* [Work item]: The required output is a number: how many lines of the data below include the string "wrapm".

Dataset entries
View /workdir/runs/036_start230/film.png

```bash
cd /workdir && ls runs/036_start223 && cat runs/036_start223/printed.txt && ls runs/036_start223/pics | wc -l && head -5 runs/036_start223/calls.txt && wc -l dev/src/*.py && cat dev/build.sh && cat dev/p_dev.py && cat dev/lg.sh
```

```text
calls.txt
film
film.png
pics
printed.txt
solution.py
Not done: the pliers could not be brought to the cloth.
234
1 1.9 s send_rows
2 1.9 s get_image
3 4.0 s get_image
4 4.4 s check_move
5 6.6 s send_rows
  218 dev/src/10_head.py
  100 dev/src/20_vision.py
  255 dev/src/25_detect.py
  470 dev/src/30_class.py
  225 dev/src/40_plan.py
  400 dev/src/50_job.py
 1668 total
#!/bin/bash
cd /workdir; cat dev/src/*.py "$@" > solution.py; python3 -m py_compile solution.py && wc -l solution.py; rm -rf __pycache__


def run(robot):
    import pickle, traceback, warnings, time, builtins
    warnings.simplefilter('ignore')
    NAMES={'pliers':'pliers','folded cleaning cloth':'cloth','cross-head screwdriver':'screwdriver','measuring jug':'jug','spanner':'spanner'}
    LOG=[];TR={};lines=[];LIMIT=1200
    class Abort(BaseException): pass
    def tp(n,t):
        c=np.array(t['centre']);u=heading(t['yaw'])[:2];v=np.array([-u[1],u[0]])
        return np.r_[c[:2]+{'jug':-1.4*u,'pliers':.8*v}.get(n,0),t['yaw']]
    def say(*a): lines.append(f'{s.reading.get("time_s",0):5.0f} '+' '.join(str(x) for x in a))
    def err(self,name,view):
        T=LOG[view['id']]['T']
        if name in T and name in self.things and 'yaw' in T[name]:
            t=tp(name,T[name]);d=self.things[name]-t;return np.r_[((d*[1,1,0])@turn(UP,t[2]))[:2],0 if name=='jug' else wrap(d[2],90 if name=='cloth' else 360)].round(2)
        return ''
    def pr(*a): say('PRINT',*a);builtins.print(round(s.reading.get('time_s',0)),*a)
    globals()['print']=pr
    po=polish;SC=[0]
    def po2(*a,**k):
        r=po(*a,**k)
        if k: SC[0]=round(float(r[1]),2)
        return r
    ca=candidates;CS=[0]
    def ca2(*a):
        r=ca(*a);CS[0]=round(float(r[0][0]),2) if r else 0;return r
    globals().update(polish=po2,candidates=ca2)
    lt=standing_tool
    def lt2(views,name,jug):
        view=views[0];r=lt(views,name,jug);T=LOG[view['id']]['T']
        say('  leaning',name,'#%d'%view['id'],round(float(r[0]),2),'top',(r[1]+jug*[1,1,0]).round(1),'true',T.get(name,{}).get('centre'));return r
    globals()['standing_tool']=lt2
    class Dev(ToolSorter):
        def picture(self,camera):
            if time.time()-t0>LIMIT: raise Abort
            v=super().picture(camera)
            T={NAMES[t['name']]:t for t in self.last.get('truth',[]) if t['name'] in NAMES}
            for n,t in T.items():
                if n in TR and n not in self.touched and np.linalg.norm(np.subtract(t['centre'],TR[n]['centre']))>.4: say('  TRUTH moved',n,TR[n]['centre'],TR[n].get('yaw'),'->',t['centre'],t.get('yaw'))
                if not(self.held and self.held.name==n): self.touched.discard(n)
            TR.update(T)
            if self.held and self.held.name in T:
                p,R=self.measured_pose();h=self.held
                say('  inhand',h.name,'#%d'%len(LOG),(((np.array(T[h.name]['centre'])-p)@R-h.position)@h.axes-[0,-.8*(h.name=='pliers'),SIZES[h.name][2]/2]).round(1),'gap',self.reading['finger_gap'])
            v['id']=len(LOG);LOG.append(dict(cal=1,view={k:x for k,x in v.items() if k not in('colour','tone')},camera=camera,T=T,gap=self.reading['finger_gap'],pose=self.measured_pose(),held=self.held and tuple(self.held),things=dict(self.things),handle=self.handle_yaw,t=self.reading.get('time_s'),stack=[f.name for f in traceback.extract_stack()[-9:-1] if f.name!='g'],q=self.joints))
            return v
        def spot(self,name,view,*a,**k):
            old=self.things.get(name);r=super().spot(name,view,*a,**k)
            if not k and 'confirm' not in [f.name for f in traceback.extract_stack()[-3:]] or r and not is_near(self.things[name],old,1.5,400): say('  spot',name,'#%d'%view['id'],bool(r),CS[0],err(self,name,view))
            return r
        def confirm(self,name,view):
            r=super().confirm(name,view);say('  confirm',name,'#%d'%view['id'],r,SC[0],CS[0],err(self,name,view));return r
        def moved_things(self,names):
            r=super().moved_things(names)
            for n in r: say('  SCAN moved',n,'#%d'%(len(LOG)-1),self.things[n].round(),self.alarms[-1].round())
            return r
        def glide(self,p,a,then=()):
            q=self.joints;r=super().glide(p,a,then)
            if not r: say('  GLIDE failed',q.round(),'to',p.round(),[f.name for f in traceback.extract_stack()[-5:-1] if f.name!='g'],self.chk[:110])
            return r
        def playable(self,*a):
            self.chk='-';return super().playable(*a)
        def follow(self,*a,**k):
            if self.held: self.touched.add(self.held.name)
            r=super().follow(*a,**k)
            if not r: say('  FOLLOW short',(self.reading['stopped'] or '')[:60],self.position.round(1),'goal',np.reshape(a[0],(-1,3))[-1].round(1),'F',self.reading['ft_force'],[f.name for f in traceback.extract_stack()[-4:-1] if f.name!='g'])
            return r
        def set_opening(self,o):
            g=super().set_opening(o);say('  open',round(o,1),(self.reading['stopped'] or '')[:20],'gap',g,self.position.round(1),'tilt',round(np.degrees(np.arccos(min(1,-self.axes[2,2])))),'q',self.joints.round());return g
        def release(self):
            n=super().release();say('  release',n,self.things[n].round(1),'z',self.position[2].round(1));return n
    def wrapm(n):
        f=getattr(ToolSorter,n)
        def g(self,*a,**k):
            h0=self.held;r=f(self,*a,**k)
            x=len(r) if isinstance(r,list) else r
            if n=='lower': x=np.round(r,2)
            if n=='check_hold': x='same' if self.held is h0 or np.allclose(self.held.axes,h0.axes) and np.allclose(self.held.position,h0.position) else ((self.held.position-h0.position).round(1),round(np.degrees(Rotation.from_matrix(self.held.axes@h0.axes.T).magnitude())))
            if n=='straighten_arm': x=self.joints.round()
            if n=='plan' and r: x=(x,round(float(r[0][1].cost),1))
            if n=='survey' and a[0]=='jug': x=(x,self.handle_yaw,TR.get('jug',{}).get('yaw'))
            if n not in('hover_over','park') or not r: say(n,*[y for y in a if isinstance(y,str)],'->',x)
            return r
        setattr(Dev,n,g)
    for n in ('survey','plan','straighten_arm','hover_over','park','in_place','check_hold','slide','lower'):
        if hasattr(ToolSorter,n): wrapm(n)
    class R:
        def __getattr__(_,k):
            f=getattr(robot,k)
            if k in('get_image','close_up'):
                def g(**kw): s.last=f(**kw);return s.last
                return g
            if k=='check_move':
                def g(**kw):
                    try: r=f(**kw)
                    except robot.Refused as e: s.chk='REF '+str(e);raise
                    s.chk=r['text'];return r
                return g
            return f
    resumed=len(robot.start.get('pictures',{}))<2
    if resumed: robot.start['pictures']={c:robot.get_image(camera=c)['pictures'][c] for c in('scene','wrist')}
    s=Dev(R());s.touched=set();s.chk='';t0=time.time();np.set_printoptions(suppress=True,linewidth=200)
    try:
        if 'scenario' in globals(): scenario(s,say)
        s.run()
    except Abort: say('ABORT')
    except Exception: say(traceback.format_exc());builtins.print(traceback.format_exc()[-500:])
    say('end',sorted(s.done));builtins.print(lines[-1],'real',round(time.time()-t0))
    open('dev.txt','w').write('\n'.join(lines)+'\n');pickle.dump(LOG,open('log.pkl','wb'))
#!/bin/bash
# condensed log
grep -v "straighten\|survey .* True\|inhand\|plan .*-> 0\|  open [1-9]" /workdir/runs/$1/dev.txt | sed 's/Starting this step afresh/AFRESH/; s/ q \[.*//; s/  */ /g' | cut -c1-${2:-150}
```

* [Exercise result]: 2